The IUPAC FAIRSpec Finding Aid accesses 354 DOI-referenced pages in the repository backed by DataCite metadata records pointing to 1354 distinct digital items, including 244 CDXML drawings, 209 MOL files, 146 complete Bruker NMR datasets, 144 JCAMP-DX files, and 375 PNG images.

The sample landing page for the Finding Aid uses only the information in the DataCite metadata records retrieved from DataCite by ICLDOICrawler2.java, which was initiated using only the DOI string for the main repository page. The command line used was:
	java -jar ICLDOICrawler2.jar "10.14469/hpc/10386" "c:/temp/iupac/crawler2" -insitu
For this proof-of-concept, the only files downloaded from the repository were PNG files (the -insitu flag). The internalization of all PNG images as dataURIs within the IUPAC FAIRSpec Finding Aid allows the page to and display rapidly, without directly accessing the repository itself for images. This creates a somewhat larger JSON document (17 MB) -- still considerably smaller than the 75.7 GB of data in this repository collection.

The landing page uses JME-SwintJS to create SMARTS substructure searches and a minimal implementation of Jmol-SwingJS to do the SMILES-string searching. Not all compounds in this collection have fully validated SMILES strings due to the inorganic nature of the compounds. But this does not prevent SMARTS searching of the metal center, ligands, or associated solvents. In addition, the page provides access to nmrdb for optional NMR spectrum prediction.
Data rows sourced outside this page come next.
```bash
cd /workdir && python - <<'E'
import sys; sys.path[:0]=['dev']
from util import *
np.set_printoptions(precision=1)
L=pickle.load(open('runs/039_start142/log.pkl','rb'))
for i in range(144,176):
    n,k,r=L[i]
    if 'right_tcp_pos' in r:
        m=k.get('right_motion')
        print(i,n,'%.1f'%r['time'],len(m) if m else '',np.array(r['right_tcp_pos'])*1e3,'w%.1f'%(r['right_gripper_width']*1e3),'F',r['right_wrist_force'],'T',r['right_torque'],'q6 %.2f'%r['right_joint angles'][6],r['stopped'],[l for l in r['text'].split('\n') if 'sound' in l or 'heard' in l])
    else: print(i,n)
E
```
Demo 2025.6 examples2/v6-crawler2



This third demonstration combines crawling of DataCite metadata records with extraction of the files. The DataCite DOI records are followed, but unlike the v5 example, here we also download all digital objects into a temporary directory in order to extract their metadata. The command line used was

       java -jar ICLDOICrawler2.jar "10.14469/hpc/10386" "c:/temp/iupac/crawler2" -insitu -extractspecproperties
The process creates an especially metadata-rich IUPAC FAIRSpec Finding Aid for a repository, in effect converting the repository from a FAIRSpec-ready data collection to an IUPAC FAIRSpec Data Collection.

The landing page and associated files are completely portable. You can work with it locally by downloading and unzipping v6-crawler2/10.14469_hpc_10386.zip.